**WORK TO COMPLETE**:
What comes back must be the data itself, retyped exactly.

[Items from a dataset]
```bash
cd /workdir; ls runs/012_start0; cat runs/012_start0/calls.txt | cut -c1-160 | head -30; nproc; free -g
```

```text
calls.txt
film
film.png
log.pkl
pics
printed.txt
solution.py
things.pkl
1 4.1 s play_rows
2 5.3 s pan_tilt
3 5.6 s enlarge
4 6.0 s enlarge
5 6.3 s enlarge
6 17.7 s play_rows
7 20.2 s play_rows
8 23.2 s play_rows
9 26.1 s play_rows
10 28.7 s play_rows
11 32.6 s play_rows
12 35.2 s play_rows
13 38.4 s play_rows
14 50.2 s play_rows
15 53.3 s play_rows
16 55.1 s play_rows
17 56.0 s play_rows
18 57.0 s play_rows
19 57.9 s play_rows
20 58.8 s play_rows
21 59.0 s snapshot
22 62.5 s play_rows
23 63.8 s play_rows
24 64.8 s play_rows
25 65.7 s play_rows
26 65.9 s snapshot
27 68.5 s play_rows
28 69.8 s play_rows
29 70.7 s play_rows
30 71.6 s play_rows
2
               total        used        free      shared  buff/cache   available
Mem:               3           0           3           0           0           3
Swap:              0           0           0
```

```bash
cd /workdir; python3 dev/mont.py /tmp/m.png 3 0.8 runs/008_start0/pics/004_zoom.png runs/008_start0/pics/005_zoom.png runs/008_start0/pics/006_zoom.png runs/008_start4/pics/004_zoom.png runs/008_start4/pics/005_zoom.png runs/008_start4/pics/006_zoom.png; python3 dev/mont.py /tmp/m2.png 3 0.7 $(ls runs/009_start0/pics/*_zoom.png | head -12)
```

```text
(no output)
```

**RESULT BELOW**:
```bash
cd /workdir; ls runs/012_start0; cat runs/012_start0/calls.txt | cut -c1-160 | head -30; nproc; free -g
```

```text
calls.txt
film
film.png
log.pkl
pics
printed.txt
solution.py
things.pkl
1 4.1 s play_rows
2 5.3 s pan_tilt
3 5.6 s enlarge
4 6.0 s enlarge
5 6.3 s enlarge
6 17.7 s play_rows
7 20.2 s play_rows
8 23.2 s play_rows
9 26.1 s play_rows
10 28.7 s play_rows
11 32.6 s play_rows
12 35.2 s play_rows
13 38.4 s play_rows
14 50.2 s play_rows
15 53.3 s play_rows
16 55.1 s play_rows
17 56.0 s play_rows
18 57.0 s play_rows
19 57.9 s play_rows
20 58.8 s play_rows
21 59.0 s snapshot
22 62.5 s play_rows
23 63.8 s play_rows
24 64.8 s play_rows
25 65.7 s play_rows
26 65.9 s snapshot
27 68.5 s play_rows
28 69.8 s play_rows
29 70.7 s play_rows
30 71.6 s play_rows
2
               total        used        free      shared  buff/cache   available
Mem:               3           0           3           0           0           3
Swap:              0           0           0
```

```bash
cd /workdir; python3 dev/mont.py /tmp/m.png 3 0.8 runs/008_start0/pics/004_zoom.png runs/008_start0/pics/005_zoom.png runs/008_start0/pics/006_zoom.png runs/008_start4/pics/004_zoom.png runs/008_start4/pics/005_zoom.png runs/008_start4/pics/006_zoom.png; python3 dev/mont.py /tmp/m2.png 3 0.7 $(ls runs/009_start0/pics/*_zoom.png | head -12)
```

```text
(no output)
```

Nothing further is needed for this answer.